Durante a celebração do Arbaeen centenas de líderes religiosos e seguidores de escolas islâmicas diversas participam nesta cerimônia para demonstrar sua solidariedade e simpatia com a causa do Imam Hussein (A.S.), o qual não foi o Imam de um grupo ou sociedade e sim o Imam e líder de toda a humanidade contra a injustiça e opressão. Dezenas de autoridades iraquianas, desde o primeiro ministro, ministros e comandantes militares verificaram de perto os serviços de segurança prestados pelo governo e acompanham todo a rede de serviços totalmente voluntários prestados por parte da população.

O mais impressionante é a classe diversificada de pessoas que fazem esta peregrinação, que vai desde o jovem até as crianças, bebês, mulheres, homens, idosos e até mesmo deficientes físicos. Todos se honram ao realizar este trajeto para visitar o Imam Hussein (A.S.), renovando seus votos de fidelidade para com a sua mensagem, que nada mais é que a mensagem da essência do Islã como prega a tradição do Profeta Mohammad (P.E.C.E), a mensagem que reprime a opressão e a injúria aos seus princípios.

Anualmente, centenas de meios de comunicação, locais e internacionais, estão presentes no Iraque para cobrir este evento que é considerado um dos mais grandiosos do mundo islâmico, e que revela a mensagem do Islã contra a injustiça e opressão, como pregada pelo Imam Hussein (A.S.) e seus companheiros em Karbala.

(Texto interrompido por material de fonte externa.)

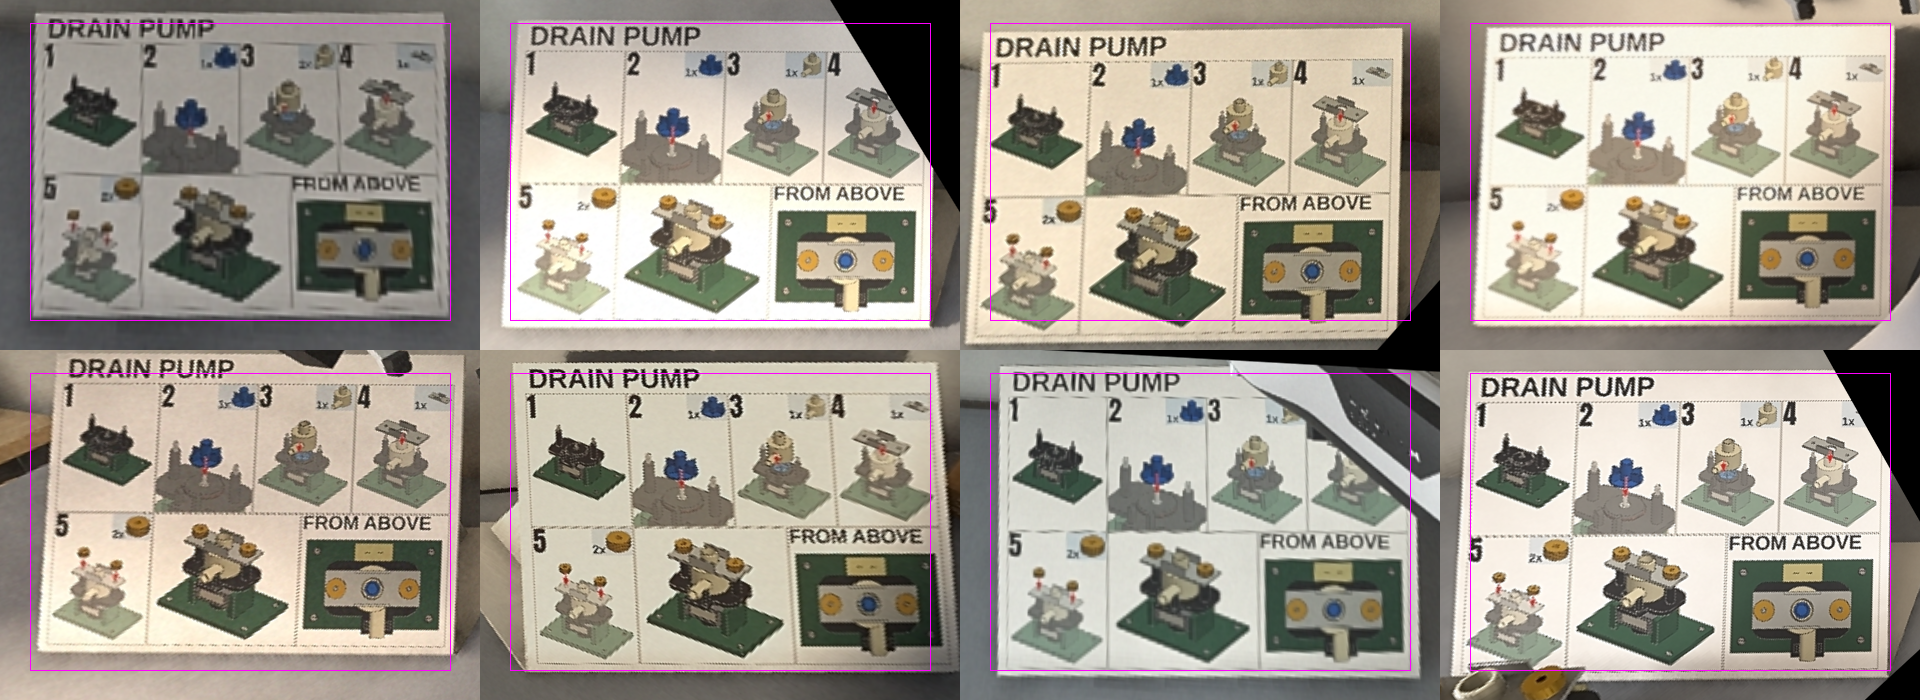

O que afirmar que o importante não é a quantidade de pessoas que lutaram ao lado do Imam Hussein (A.S.), pois que foram poucas e foram martirizadas, o mais importante é que a mensagem do Imam Hussein (A.S.) chegou às nações, e foi este o destino desenhado por Deus para esta grandiosa personalidade da história do Islam. Sua mensagem foi de rejeição à injuria e hipocrisia dos governantes que se nomeavam como islâmicos, mas que nada mais os interessava do que a permanência em seus postos e a corrupção, e no fundo eles nem ao menos tinham uma verdadeira crença no Islã, algo que foi claramente demonstrado pelo vil e desviado governante da época, Yazid ibn Mu´awiyah.